Multivehicle Cooperative Lane Change Control Strategy for Intelligent Connected Vehicle

In order to improve the safety, stability, and efficiency of lane change operating, this paper proposes a multivehicle-coordinated strategy under the vehicle network environment. The feasibility of collaborative lane change operation is established by establishing a gain function based on the incentive model. By comparing lane change gain with lane keeping gain, whether it is feasible to perform the collaboration under current conditions can be judged. Based on the model predictive control (MPC), a multiobjective optimization control function for cooperative lane change is established to realize the distributed control. A novel two-stage cooperative lane change framework is proposed, which divides the lane change process into the lane change phase and the longitudinal headway adjustment phase.
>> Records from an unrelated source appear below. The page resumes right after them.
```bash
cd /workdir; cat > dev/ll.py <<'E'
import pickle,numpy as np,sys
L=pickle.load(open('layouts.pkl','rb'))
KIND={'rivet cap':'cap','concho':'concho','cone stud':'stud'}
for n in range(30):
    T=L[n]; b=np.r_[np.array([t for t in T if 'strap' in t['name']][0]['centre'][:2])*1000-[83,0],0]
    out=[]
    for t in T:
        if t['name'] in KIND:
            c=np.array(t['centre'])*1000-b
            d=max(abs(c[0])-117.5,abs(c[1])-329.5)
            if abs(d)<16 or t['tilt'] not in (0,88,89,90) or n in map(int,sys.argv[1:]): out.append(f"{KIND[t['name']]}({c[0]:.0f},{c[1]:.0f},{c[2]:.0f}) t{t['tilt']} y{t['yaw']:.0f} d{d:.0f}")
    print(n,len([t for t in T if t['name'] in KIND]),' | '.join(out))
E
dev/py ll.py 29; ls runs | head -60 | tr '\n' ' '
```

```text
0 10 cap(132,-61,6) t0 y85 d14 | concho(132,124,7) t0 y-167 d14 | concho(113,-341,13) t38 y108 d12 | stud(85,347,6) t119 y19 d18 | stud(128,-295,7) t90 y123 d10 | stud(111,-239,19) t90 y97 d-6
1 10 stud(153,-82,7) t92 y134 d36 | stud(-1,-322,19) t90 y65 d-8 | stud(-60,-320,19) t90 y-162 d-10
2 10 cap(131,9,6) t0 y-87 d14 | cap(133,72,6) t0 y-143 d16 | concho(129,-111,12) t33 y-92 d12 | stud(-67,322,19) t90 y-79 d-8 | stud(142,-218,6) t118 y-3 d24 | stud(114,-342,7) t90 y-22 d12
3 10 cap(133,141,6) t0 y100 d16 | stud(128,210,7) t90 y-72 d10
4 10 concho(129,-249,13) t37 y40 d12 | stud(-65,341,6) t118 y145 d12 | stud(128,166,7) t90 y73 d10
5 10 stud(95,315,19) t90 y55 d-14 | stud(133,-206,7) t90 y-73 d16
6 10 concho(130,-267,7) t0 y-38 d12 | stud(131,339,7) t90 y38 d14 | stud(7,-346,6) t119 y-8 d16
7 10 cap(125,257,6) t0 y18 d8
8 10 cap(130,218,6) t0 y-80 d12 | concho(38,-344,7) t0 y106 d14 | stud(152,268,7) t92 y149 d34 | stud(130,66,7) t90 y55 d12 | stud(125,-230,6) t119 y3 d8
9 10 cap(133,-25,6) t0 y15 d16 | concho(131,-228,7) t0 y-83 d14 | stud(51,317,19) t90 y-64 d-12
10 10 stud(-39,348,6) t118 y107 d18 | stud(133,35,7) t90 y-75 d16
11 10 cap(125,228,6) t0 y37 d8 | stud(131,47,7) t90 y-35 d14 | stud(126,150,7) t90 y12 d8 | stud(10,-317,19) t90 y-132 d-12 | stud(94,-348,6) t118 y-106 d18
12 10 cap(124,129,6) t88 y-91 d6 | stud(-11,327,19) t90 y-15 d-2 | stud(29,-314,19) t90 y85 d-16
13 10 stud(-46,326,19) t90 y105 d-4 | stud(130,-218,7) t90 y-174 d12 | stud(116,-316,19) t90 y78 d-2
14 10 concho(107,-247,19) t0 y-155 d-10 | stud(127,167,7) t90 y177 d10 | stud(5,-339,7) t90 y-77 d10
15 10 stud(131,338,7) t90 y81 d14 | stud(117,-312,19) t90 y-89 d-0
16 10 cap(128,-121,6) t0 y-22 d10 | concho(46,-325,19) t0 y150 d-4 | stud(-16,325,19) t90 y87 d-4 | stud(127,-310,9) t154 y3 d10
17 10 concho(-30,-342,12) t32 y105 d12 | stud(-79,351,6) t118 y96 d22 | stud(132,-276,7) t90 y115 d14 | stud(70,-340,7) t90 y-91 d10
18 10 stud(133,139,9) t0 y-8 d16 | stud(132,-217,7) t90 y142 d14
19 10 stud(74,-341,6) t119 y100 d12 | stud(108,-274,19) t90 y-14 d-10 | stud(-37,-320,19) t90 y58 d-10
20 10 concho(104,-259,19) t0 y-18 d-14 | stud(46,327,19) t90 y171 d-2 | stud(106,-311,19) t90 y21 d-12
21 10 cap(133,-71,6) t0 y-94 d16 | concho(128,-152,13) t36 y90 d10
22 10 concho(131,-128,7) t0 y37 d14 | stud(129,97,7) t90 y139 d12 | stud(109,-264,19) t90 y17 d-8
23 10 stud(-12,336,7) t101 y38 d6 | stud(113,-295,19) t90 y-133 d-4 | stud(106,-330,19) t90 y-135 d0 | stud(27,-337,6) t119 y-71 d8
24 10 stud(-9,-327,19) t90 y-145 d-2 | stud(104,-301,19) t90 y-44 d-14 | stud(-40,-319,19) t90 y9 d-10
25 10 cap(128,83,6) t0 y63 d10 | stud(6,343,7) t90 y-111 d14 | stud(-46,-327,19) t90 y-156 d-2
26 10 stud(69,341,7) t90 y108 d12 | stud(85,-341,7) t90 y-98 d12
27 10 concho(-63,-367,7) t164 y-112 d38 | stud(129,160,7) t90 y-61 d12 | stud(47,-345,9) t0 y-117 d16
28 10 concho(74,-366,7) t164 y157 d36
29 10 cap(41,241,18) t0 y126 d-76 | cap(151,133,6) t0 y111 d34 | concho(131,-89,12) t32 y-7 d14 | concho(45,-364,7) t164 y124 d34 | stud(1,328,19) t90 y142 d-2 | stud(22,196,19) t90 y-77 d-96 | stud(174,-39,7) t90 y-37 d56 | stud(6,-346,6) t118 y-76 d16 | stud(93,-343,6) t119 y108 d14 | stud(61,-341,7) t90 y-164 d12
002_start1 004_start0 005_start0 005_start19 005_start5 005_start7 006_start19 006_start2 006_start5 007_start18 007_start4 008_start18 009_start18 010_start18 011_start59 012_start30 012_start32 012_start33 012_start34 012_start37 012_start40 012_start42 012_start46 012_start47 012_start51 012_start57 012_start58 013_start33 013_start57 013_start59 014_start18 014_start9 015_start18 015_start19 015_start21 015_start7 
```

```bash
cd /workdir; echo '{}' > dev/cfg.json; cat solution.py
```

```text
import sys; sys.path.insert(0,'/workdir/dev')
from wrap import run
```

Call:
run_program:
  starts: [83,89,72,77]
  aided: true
It is significant to solve the difficult numerical problem caused by the dimension of collision-avoidance constraints and the nonlinearity of vehicle kinematics. In the first stage, the subject vehicle completes lane change operation. Both longitudinal and lateral movements of the vehicle are considered to optimize the acceleration and the error of following distance at this stage; in the second stage, the operation of adjusting longitudinal headway between vehicles in the target lane is completed, and at this period, only the longitudinal motion of the vehicle is considered to optimize the vehicle acceleration error. The rolling optimization time domain algorithm is used to solve the optimization control problem step by step. Finally, based on the US NGSIM open-source traffic flow database, the accuracy and feasibility of the proposed strategy are verified.